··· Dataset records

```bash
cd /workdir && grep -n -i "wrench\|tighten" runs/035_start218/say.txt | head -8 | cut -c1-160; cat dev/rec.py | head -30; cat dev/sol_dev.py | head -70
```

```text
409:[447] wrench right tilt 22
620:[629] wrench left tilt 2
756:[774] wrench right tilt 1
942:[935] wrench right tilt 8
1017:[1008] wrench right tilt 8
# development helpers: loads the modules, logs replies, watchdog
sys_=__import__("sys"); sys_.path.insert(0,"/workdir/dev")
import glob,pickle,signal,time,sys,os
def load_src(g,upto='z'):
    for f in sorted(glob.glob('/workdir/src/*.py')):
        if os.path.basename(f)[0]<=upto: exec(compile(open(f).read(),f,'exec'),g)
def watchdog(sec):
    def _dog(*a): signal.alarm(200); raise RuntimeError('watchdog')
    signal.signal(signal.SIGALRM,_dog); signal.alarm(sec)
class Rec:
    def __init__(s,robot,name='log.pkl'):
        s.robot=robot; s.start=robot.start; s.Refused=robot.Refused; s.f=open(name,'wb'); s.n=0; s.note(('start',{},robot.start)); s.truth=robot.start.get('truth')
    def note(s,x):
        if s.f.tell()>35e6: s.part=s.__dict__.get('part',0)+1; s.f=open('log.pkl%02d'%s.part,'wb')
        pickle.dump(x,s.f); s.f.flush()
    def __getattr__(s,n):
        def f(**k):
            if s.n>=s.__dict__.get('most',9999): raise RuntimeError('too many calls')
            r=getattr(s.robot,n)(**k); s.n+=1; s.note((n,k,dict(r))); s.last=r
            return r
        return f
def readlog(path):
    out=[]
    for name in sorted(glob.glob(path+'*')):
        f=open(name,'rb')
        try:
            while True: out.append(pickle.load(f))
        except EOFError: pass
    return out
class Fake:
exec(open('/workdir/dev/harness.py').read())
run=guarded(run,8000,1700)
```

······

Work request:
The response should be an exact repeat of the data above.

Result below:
```bash
cd /workdir && grep -n -i "wrench\|tighten" runs/035_start218/say.txt | head -8 | cut -c1-160; cat dev/rec.py | head -30; cat dev/sol_dev.py | head -70
```

```text
409:[447] wrench right tilt 22
620:[629] wrench left tilt 2
756:[774] wrench right tilt 1
942:[935] wrench right tilt 8
1017:[1008] wrench right tilt 8
# development helpers: loads the modules, logs replies, watchdog
sys_=__import__("sys"); sys_.path.insert(0,"/workdir/dev")
import glob,pickle,signal,time,sys,os
def load_src(g,upto='z'):
    for f in sorted(glob.glob('/workdir/src/*.py')):
        if os.path.basename(f)[0]<=upto: exec(compile(open(f).read(),f,'exec'),g)
def watchdog(sec):
    def _dog(*a): signal.alarm(200); raise RuntimeError('watchdog')
    signal.signal(signal.SIGALRM,_dog); signal.alarm(sec)
class Rec:
    def __init__(s,robot,name='log.pkl'):
        s.robot=robot; s.start=robot.start; s.Refused=robot.Refused; s.f=open(name,'wb'); s.n=0; s.note(('start',{},robot.start)); s.truth=robot.start.get('truth')
    def note(s,x):
        if s.f.tell()>35e6: s.part=s.__dict__.get('part',0)+1; s.f=open('log.pkl%02d'%s.part,'wb')
        pickle.dump(x,s.f); s.f.flush()
    def __getattr__(s,n):
        def f(**k):
            if s.n>=s.__dict__.get('most',9999): raise RuntimeError('too many calls')
            r=getattr(s.robot,n)(**k); s.n+=1; s.note((n,k,dict(r))); s.last=r
            return r
        return f
def readlog(path):
    out=[]
    for name in sorted(glob.glob(path+'*')):
        f=open(name,'rb')
        try:
            while True: out.append(pickle.load(f))
        except EOFError: pass
    return out
class Fake:
exec(open('/workdir/dev/harness.py').read())
run=guarded(run,8000,1700)
```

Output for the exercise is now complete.